You live in a one-room apartment but you've bought this IMAX television. They're going to have to knock out doors to get it in the room and you'll probably have to watch it from the ceiling since it will have to go on the ground. You don't know why you bought it but the move Jaws looks awfully interesting when you're on top of it.

You've seen pictures of angels, why do they have wings on their backs? Who's idea was it to give angels wings, like chickens, or pigeons (since chickens don't officially fly). It seems that a more biologically suited way to fly was to open your mouth real wide, revealing gills that came out from your belly. You'd be able to take in air, at a really fast rate, into your body, propelling you forward. By adjusting your belly gills, you could reduce the pressure below you and hence lift off. Simple physics. Genetics could make your tongue act as a propeller. Oh, this is better, perhaps, by eating special foods you are able to release dense gasses from your posterior. These gasses, being dense, would allow you to use them, much as a fish uses water, to propel yourself forward.

You hate grocery shopping, so you enter the store, stand at one corner and mentally visualise the things you want to buy. They come off the shelves, moving down the aisles and neatly place themselves into the basket. The basket wheels itself over to the cash where a ray passes over them so that the cashier doesn't have to pick them out  and scan them one at a time. After the scanning is over, the trolley rolls itself out and takes off into the air. You'll both meet up at home later, you have a game and movie to attend.

Dream, it doesn't have to be real, and the more it detracts from the real, the more fun it is to continue. Starting with the a basic idea, you stretch it and milk it for all its worth.
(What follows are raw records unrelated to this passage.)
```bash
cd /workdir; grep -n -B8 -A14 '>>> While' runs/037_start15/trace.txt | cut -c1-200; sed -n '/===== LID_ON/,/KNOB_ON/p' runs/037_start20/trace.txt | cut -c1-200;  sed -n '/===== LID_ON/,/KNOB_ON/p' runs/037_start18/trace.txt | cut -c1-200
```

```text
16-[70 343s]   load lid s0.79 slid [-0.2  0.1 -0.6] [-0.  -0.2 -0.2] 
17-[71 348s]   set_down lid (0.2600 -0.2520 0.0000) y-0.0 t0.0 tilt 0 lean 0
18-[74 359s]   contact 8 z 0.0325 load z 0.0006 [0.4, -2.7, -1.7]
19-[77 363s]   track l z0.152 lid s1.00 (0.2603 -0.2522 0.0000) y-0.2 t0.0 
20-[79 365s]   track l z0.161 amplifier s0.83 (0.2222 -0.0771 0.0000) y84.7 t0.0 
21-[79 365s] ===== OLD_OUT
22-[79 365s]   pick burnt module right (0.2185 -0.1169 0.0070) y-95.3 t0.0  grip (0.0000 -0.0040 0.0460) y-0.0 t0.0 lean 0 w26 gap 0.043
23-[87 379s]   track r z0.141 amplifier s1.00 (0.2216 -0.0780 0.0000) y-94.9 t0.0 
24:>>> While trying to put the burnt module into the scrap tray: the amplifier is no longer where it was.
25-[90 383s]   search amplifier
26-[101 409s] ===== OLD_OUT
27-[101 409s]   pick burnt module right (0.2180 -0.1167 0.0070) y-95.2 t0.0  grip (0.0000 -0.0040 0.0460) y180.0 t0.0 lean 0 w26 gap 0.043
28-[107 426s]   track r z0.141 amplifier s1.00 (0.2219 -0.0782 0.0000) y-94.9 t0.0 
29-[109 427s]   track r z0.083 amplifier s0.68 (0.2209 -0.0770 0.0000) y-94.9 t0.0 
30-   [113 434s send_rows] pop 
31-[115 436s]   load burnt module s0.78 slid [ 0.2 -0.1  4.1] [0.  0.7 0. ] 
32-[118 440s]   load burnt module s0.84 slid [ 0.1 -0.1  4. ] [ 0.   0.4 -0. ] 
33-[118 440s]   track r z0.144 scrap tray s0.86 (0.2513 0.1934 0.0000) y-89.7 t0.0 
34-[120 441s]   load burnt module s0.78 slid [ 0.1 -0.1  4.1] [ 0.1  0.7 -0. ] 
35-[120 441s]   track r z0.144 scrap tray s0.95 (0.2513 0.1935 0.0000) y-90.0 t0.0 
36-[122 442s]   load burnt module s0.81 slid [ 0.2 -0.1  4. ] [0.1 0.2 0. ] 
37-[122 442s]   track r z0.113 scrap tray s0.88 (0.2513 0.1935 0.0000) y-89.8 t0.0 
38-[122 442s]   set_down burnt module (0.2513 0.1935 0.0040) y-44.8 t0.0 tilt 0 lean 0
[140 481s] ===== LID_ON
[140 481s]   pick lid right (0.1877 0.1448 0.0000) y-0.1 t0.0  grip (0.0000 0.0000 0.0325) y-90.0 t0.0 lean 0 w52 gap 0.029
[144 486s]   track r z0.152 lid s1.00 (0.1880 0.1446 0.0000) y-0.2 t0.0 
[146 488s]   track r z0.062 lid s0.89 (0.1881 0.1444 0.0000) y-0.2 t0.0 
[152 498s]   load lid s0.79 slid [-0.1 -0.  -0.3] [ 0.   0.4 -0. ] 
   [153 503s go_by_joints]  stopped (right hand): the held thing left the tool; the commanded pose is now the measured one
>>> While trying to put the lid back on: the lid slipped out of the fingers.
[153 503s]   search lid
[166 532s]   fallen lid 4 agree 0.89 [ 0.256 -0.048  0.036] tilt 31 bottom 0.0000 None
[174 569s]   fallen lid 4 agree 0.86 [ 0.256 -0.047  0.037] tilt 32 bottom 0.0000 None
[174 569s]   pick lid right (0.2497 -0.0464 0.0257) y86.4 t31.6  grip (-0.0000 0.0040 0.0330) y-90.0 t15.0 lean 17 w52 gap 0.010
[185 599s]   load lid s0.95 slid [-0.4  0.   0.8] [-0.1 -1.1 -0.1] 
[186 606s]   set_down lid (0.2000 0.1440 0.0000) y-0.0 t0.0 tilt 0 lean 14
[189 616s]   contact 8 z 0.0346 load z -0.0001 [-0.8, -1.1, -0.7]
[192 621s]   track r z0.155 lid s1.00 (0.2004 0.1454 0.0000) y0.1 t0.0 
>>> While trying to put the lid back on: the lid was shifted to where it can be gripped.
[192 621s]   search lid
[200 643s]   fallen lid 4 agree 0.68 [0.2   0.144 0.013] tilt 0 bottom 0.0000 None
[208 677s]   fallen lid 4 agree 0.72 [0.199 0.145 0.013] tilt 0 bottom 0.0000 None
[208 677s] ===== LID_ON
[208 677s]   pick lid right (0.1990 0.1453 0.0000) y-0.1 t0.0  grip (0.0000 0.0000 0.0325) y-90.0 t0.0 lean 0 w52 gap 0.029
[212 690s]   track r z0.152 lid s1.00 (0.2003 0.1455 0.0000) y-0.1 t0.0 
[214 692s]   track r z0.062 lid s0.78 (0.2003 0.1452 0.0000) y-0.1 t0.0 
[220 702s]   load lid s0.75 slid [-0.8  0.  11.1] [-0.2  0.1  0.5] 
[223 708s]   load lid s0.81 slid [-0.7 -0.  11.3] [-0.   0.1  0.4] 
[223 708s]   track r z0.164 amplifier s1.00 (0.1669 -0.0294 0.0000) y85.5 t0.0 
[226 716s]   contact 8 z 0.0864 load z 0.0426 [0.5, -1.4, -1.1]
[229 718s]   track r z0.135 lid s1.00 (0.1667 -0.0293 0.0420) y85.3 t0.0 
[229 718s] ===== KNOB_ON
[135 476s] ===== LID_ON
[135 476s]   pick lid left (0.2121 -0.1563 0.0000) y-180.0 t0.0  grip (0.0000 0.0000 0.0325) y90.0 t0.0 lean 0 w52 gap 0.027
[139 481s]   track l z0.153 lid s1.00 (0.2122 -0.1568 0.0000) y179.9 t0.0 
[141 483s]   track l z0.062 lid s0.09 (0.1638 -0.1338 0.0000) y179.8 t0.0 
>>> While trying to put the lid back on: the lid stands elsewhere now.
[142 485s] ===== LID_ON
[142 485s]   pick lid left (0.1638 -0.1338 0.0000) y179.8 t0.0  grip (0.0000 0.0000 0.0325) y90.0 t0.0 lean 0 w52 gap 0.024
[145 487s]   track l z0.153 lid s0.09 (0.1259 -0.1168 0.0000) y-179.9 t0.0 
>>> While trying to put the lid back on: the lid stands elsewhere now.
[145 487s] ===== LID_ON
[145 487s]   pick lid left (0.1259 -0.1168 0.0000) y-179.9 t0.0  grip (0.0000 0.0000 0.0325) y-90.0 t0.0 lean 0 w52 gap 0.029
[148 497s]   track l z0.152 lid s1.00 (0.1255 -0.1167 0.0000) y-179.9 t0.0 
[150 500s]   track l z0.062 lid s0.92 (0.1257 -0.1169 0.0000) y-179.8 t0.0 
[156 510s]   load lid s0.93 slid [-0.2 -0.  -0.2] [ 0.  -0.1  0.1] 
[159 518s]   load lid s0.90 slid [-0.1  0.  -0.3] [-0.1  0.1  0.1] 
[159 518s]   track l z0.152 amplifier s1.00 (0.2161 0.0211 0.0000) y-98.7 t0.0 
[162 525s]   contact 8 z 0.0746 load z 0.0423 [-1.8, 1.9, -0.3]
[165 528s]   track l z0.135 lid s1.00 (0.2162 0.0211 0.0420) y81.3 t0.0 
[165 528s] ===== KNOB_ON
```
The pen that moves itself over the paper and writes your novel for you while you eat pork rinds, drink Dr. Pepper and watch Die Hard 10.

Sometimes you think this stuff up, it's in your head, you can imagine it that's easy. But for some reason, monkey brain, your ever ready censor is there to tell you to watch out what you write. Hey, monkey brain screams, that doesn't make sense, I mean, c'mon, what an idiot you are. And your job is to ignore the sounds and continue on.

Much like I've done for this segment. Unusual circumstances and exaggeration, all good tools to keep the hand moving. This is natural. This is what happens in your head. This should feel good.